In a matter of importance to all insurers, our San Francisco lawyers obtained summary judgment for a major domestic insurer, where the court held that insurers have no duty to pay policyholders for defense costs that policyholders voluntarily incur before tendering a claim to their carrier. Faust had been sued, and defended the suit for several months before tendering the claim to the insurer, then sought to be reimbursed for legal defense costs incurred before tendering the claim. We prevailed on appeal to the Ninth Circuit Court of Appeals, which issued a published opinion on this issue. The case also confirms that there is no requirement for an insurance company to show that it was harmed by the tender being late, as long as the policyholder incurred costs voluntarily. Our Los Angeles lawyers achieved another excellent result for the insurer in a rare trial court victory for an environmental damage coverage claim brought by Warner Brothers. We showed that the environmental property damage alleged by Warner Brothers did not occur during the coverage period of the policy.
On behalf of American Empire Surplus Lines Insurance Company, our San Francisco lawyers secured the first published decision of its kind in California. The decision from the California Court of Appeal, entitled Rothschild v. Silar, holds that an "assault and battery" exclusion in a commercial general liability policy bars coverage for any claim arising out of an assault—regardless of who committed the assault, which insured is sued and under what legal theory. The Court of Appeal agreed with the position of our client, American Empire, that the exclusion was clear and unambiguous and barred coverage for any claim related to an assault and, indeed, incorporated much of American Empire's brief discussing the importance of context in interpreting policy language. Perhaps more significantly, the opinion also holds that a purely legal dispute over the meaning of policy language does not, in and of itself, create a potential for coverage, even when there is no directly controlling authority. Finally, the opinion resolves the longstanding ambiguity concerning the scope of the "concurrent causation" doctrine, holding that the insured's allegedly negligent hiring and supervision of the driver was not a separate, concurring cause of the loss but only an alternative legal theory under which to recover damages.

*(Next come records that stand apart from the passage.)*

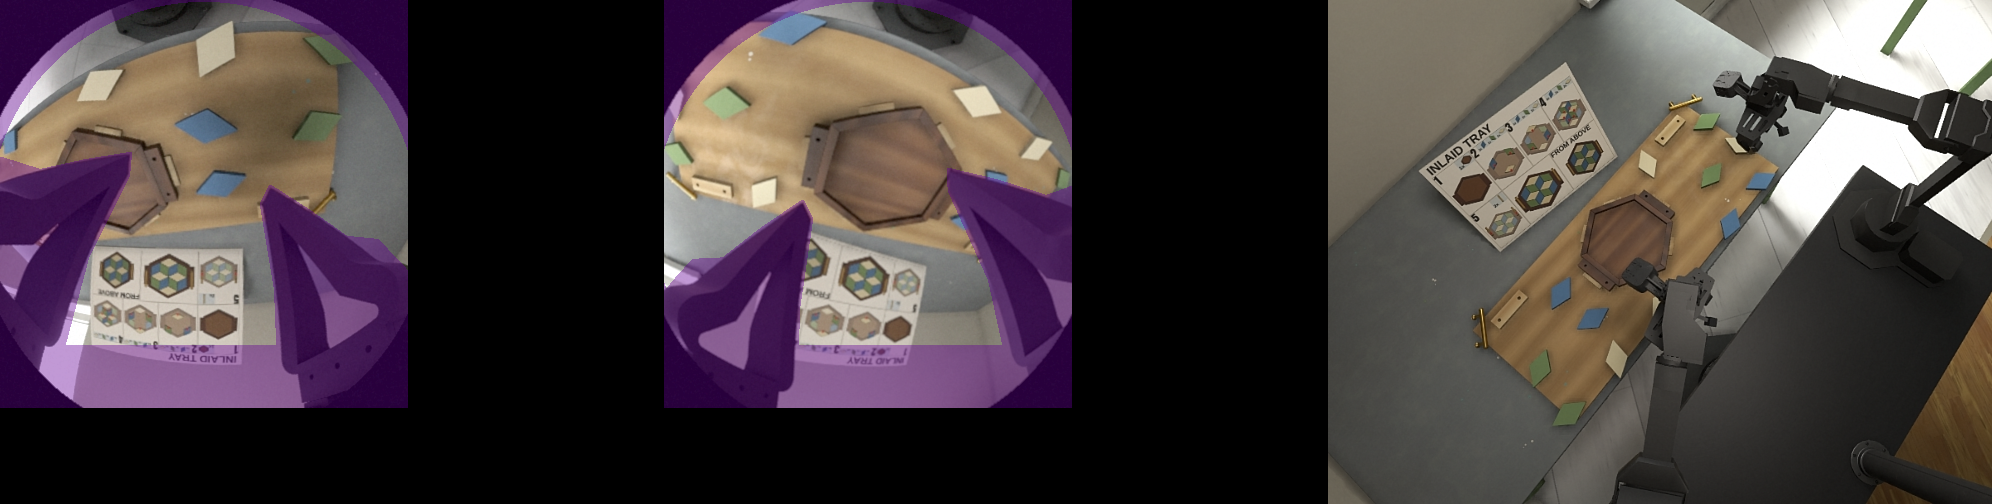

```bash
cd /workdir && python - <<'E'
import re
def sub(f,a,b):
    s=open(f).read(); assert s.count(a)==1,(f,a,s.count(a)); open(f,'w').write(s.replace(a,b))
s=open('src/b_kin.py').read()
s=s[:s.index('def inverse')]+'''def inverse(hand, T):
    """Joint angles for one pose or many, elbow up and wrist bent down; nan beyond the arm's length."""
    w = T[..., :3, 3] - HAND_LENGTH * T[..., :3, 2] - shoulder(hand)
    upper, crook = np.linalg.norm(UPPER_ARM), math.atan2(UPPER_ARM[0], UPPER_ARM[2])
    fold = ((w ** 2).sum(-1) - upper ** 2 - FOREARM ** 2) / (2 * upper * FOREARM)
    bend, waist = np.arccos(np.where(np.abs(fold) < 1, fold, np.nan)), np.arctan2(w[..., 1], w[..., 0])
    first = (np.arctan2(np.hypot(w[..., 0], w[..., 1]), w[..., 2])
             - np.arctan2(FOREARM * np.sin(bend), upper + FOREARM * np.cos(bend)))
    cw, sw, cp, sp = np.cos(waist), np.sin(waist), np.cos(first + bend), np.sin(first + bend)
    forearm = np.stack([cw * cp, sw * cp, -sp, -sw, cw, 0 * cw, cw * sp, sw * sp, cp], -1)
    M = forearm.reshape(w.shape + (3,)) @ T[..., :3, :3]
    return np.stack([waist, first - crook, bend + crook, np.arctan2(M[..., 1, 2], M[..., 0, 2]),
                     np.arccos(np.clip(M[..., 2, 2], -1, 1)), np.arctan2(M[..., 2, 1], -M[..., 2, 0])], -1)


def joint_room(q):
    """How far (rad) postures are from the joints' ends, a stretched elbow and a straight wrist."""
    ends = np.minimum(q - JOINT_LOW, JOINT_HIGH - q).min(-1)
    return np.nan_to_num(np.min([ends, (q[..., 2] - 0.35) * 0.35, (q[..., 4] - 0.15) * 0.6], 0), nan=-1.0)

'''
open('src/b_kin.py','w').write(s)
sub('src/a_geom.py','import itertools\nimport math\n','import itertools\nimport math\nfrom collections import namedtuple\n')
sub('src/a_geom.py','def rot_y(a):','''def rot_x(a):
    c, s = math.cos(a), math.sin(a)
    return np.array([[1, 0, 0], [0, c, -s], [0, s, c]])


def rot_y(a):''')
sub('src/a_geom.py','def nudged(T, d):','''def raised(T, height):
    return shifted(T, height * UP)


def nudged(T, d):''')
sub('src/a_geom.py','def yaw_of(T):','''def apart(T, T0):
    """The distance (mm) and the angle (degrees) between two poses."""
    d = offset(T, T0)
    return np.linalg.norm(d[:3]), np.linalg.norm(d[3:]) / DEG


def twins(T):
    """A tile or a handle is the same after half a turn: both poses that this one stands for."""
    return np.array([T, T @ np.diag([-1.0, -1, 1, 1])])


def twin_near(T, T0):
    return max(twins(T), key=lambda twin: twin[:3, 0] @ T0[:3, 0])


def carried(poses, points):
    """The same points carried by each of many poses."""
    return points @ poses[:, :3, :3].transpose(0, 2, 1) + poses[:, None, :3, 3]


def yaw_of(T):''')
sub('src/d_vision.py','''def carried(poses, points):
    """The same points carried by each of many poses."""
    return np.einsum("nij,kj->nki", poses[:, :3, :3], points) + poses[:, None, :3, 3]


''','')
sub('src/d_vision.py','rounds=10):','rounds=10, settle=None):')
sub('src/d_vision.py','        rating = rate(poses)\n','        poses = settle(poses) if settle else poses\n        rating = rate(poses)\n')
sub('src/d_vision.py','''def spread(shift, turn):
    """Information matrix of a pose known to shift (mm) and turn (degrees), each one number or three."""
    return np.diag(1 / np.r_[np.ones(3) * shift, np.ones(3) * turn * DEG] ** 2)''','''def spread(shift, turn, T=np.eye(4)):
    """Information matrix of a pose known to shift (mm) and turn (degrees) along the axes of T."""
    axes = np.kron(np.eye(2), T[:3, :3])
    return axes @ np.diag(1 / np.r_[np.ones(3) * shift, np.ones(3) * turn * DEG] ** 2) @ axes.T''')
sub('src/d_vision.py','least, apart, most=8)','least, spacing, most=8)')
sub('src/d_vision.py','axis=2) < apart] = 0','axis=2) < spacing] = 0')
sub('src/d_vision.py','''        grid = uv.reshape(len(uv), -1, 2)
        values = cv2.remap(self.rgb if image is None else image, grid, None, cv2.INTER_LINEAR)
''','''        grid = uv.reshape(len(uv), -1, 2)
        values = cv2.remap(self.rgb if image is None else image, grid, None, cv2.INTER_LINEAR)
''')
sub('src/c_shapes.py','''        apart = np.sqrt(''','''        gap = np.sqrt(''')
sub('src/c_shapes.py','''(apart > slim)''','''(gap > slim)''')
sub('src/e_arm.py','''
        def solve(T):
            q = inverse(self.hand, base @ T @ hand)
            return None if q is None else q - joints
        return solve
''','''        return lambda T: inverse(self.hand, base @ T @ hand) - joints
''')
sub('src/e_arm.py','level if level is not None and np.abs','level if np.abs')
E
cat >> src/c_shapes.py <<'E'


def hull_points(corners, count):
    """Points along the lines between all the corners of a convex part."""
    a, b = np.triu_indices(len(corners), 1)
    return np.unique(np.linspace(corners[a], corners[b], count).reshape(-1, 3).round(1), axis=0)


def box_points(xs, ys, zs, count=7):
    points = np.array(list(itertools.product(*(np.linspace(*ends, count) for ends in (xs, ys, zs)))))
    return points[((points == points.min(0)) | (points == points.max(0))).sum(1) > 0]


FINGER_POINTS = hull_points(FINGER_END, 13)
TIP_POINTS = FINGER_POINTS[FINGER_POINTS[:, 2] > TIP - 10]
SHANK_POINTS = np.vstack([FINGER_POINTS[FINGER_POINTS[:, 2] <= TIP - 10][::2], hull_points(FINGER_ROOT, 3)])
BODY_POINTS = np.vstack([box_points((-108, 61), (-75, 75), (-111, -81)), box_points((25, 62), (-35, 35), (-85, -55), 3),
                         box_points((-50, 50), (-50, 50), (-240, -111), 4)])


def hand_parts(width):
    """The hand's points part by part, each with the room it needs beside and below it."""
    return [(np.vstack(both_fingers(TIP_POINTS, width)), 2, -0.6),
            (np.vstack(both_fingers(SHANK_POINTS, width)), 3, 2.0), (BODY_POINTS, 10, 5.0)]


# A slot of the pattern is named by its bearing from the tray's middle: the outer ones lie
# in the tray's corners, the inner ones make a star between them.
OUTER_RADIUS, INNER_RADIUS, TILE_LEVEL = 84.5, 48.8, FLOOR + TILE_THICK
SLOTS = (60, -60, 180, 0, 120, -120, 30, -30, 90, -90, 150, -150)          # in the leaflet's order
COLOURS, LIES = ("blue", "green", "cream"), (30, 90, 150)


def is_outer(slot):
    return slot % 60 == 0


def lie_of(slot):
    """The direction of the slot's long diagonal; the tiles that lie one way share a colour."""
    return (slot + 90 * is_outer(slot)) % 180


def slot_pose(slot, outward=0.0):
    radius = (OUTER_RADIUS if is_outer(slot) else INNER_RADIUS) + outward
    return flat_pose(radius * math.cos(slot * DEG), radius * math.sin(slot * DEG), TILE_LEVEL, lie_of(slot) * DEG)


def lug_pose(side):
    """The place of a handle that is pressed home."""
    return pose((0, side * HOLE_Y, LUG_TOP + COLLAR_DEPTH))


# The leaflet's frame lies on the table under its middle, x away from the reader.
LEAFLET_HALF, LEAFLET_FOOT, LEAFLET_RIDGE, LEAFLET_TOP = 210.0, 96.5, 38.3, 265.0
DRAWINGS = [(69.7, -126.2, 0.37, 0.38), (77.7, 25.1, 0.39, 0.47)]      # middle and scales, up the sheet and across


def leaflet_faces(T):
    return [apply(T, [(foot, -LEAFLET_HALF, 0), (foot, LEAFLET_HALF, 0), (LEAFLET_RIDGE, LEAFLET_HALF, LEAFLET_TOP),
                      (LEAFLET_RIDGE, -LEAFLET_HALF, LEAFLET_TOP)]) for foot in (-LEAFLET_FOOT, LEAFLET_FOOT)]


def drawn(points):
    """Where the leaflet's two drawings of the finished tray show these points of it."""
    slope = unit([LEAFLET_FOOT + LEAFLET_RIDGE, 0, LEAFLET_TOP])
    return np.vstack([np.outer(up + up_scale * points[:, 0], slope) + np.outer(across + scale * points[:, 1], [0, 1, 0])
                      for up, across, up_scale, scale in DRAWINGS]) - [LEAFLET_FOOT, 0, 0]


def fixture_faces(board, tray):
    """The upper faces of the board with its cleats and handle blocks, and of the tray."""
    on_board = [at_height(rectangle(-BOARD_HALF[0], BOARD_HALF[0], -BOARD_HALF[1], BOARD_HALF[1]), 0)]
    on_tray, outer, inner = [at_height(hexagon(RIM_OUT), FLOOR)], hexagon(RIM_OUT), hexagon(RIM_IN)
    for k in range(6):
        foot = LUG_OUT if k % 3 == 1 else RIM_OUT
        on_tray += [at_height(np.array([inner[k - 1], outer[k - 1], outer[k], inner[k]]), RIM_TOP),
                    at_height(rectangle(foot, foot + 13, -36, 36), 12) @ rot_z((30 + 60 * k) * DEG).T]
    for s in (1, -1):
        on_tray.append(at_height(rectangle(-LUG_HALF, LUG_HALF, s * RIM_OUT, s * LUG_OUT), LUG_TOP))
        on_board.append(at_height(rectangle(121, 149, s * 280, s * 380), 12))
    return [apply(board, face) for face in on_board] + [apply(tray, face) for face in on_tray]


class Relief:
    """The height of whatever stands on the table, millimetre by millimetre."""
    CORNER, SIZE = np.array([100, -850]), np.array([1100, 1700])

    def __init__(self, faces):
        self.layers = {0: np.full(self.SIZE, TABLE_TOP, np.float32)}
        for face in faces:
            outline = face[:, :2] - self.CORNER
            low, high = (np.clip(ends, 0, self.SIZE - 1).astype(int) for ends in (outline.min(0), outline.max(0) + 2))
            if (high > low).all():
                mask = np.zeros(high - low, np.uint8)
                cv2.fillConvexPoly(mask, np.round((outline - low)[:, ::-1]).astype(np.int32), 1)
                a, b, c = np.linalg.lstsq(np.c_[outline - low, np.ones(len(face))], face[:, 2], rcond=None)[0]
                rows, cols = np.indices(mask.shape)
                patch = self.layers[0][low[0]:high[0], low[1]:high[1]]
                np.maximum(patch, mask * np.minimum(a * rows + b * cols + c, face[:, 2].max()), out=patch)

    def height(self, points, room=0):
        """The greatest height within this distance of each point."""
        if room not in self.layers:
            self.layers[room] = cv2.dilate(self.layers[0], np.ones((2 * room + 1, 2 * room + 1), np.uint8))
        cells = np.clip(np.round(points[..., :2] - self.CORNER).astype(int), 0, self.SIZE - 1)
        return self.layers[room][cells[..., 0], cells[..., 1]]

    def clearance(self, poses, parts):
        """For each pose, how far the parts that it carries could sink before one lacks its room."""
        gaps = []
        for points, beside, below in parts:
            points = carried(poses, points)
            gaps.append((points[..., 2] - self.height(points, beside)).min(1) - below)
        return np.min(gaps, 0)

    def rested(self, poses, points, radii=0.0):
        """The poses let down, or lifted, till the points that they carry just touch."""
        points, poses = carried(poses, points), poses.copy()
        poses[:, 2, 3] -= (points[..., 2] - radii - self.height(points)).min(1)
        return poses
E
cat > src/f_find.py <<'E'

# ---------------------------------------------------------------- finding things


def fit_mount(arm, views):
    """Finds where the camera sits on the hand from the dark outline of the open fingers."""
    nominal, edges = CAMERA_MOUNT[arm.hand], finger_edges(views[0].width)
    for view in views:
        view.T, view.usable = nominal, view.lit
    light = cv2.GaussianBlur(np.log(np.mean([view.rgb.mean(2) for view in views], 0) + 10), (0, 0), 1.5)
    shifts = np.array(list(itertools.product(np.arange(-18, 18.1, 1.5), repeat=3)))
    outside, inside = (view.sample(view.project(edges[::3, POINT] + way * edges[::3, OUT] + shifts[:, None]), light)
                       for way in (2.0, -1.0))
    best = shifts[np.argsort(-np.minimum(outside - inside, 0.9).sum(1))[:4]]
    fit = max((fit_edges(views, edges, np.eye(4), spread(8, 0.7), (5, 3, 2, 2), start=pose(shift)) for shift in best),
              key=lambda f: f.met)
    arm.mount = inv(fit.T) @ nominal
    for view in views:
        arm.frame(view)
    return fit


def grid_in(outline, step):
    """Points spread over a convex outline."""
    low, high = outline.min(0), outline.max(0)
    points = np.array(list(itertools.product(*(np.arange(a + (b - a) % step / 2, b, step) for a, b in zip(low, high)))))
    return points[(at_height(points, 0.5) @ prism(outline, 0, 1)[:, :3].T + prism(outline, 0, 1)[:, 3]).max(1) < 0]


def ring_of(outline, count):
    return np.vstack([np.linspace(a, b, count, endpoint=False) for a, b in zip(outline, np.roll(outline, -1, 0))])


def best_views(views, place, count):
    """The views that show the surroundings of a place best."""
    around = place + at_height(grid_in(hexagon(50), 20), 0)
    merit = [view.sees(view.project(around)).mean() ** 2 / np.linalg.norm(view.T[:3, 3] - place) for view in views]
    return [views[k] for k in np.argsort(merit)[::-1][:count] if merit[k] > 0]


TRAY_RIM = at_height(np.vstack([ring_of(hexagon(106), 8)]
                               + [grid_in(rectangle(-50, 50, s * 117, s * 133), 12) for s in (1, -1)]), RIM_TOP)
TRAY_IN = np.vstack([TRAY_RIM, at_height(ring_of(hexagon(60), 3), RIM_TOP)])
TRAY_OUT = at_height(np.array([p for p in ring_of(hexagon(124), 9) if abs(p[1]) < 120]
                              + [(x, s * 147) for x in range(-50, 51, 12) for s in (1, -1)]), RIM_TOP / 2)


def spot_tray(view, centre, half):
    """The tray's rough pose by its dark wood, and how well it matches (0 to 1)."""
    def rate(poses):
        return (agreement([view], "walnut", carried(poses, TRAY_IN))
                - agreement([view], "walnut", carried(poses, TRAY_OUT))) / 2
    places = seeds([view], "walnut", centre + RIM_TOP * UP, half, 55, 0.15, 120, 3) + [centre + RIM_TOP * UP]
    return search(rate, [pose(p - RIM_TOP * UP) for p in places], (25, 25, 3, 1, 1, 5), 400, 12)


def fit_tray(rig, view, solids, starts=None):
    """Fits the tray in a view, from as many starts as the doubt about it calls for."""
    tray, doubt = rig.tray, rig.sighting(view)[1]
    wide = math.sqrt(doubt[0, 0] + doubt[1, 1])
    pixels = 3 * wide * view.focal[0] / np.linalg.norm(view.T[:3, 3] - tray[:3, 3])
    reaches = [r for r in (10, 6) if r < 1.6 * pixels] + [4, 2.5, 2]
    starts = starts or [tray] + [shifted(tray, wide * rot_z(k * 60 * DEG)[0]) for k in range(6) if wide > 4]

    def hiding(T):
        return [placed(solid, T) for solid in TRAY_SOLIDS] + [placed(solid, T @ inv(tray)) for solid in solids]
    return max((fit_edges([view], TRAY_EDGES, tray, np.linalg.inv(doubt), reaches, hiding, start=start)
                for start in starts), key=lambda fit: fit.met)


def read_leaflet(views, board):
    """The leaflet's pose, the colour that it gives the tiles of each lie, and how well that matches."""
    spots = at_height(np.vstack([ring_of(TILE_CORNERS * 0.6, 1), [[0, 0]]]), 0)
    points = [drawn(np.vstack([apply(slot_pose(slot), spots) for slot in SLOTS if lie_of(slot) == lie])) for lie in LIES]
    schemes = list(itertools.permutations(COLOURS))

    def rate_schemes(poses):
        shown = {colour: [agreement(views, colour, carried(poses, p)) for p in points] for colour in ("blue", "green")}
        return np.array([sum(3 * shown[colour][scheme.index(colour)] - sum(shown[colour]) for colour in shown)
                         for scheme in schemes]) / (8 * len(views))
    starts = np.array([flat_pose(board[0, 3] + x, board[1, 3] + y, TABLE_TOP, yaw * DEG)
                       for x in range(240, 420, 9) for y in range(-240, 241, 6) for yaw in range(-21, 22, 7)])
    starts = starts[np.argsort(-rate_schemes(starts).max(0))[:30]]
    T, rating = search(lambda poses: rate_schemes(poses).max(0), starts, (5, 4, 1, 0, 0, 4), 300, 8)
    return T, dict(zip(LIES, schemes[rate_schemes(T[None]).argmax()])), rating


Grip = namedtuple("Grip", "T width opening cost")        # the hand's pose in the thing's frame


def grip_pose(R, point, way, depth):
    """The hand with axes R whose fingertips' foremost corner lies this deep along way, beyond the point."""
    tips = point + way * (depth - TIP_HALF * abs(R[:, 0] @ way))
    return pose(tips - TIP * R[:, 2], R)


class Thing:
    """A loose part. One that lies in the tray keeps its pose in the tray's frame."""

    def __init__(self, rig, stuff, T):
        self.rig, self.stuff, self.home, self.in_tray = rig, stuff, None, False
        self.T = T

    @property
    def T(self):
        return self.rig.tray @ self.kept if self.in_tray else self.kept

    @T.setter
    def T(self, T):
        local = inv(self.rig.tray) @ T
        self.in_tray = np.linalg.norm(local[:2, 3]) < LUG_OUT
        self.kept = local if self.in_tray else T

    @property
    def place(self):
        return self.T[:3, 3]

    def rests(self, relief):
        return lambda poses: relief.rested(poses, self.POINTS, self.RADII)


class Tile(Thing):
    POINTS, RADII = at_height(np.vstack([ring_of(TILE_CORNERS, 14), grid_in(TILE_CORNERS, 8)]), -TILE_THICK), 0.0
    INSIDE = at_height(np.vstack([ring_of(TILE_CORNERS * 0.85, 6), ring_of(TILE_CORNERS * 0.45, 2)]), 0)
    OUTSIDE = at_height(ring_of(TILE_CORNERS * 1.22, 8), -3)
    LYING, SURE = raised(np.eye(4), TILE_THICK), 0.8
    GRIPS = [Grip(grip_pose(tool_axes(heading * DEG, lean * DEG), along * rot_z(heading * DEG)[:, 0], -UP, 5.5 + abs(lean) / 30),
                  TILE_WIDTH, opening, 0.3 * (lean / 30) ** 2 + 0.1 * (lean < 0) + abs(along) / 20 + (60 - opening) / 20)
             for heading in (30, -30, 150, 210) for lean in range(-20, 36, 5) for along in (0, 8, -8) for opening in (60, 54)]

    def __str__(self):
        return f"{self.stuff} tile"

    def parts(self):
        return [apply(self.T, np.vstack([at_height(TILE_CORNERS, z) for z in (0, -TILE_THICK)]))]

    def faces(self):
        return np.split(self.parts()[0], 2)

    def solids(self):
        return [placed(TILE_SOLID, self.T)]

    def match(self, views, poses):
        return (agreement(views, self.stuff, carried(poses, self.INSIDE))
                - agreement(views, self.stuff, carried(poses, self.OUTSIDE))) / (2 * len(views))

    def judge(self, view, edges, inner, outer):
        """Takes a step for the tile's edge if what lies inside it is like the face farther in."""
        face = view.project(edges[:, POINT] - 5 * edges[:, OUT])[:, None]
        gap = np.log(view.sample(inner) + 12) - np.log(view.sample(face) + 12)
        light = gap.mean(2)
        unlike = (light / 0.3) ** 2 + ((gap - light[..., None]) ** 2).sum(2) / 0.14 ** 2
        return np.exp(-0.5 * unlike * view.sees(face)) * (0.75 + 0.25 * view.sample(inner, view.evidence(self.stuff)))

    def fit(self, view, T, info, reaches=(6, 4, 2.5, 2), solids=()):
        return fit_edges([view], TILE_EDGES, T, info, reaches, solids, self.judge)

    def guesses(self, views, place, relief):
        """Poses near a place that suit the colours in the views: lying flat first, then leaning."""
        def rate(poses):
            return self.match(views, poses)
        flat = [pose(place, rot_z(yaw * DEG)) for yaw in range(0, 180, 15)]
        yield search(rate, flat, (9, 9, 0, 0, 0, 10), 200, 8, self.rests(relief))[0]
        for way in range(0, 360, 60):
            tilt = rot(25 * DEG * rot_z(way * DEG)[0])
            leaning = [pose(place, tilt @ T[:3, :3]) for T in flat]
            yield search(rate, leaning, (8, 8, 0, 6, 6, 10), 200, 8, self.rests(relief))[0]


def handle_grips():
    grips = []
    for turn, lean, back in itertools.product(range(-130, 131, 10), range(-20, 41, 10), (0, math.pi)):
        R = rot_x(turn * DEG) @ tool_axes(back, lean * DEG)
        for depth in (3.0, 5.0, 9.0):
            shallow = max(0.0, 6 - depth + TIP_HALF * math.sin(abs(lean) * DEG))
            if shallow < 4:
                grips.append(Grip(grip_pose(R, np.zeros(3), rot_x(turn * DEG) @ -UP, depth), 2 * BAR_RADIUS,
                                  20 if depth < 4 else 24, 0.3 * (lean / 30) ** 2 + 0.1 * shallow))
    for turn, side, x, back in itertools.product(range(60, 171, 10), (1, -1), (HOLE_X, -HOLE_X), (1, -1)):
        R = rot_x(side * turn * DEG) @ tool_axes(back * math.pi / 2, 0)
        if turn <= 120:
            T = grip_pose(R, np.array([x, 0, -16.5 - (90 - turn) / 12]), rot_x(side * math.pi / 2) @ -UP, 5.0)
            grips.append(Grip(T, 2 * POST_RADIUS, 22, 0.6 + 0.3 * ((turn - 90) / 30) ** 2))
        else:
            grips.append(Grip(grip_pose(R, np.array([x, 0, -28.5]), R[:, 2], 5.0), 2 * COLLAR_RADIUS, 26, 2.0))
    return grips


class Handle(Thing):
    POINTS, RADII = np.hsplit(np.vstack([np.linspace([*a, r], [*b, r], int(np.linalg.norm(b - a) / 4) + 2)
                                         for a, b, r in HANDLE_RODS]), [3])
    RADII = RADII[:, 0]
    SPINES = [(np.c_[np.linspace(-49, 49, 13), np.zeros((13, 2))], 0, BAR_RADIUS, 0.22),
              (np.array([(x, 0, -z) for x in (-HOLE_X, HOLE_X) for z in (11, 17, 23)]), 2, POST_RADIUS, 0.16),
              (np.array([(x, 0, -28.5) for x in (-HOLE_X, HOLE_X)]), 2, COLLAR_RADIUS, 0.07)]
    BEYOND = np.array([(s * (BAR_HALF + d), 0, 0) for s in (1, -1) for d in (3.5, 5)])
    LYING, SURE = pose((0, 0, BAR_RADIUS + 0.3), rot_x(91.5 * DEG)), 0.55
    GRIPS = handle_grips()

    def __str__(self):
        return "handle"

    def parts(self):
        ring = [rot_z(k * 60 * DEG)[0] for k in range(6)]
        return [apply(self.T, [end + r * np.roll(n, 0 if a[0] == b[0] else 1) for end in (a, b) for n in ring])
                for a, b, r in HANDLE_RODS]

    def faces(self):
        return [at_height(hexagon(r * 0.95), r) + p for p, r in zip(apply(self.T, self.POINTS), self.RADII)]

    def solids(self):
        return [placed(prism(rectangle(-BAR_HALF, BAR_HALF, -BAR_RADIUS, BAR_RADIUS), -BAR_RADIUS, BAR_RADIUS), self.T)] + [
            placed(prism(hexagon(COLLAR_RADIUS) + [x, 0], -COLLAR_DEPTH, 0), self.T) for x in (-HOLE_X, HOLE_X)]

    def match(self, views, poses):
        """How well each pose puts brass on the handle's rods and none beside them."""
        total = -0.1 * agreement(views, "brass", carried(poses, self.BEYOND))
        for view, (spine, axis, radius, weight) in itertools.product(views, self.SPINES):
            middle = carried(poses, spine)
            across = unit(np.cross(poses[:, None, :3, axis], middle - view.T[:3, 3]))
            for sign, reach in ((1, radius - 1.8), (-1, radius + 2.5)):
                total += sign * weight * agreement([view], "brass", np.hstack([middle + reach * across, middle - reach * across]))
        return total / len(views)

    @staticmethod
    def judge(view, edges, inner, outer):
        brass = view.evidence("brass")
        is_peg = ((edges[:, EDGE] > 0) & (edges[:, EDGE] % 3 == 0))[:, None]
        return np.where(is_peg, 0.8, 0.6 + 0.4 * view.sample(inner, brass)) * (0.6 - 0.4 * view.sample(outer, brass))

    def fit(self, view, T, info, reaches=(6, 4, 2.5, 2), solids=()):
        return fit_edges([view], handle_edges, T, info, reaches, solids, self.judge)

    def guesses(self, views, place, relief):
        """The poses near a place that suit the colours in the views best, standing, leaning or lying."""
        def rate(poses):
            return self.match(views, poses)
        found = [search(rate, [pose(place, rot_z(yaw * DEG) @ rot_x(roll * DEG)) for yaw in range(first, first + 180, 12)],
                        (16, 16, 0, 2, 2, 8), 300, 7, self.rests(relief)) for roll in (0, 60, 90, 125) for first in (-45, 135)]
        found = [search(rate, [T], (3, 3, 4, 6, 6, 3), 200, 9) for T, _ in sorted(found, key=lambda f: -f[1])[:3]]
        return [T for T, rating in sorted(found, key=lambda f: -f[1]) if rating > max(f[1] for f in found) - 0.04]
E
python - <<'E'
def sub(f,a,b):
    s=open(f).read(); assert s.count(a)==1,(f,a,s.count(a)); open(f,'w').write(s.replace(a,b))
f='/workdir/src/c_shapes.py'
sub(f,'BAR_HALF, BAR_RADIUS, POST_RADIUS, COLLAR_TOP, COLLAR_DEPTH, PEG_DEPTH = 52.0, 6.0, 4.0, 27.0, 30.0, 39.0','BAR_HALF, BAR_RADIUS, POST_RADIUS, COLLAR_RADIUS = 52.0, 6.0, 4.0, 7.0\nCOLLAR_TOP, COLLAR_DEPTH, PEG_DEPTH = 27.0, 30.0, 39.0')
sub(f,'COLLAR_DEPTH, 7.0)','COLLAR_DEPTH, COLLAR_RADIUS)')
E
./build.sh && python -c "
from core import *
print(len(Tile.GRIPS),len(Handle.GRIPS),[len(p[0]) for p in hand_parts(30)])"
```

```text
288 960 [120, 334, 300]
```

We also won a series of significant coverage cases in the Illinois appellate court. Our clients in these matters, Country Mutual Insurance Company and a major domestic insurer, faced suits from school districts seeking to recover substantial costs for the remediation of asbestos contamination found in the late 1970s and early 1980s. However, the school districts did not file suits with the insurers until many years later, long after the expiration of the policies' one-year limitation periods for filing such suits. The districts contended that these limitation provisions were not enforceable against them under the doctrine of nullum tempus occurit regi (time does not run against the king). Arguing that this doctrine applies only to statutory limitations periods, not contractual ones, we won the first of these cases in the Fifth District, generally an unfavorable venue for insurers. Later in 1995, we prevailed in similar cases in the First and Fourth Districts, establishing significant precedent on an issue of importance to the insurance industry.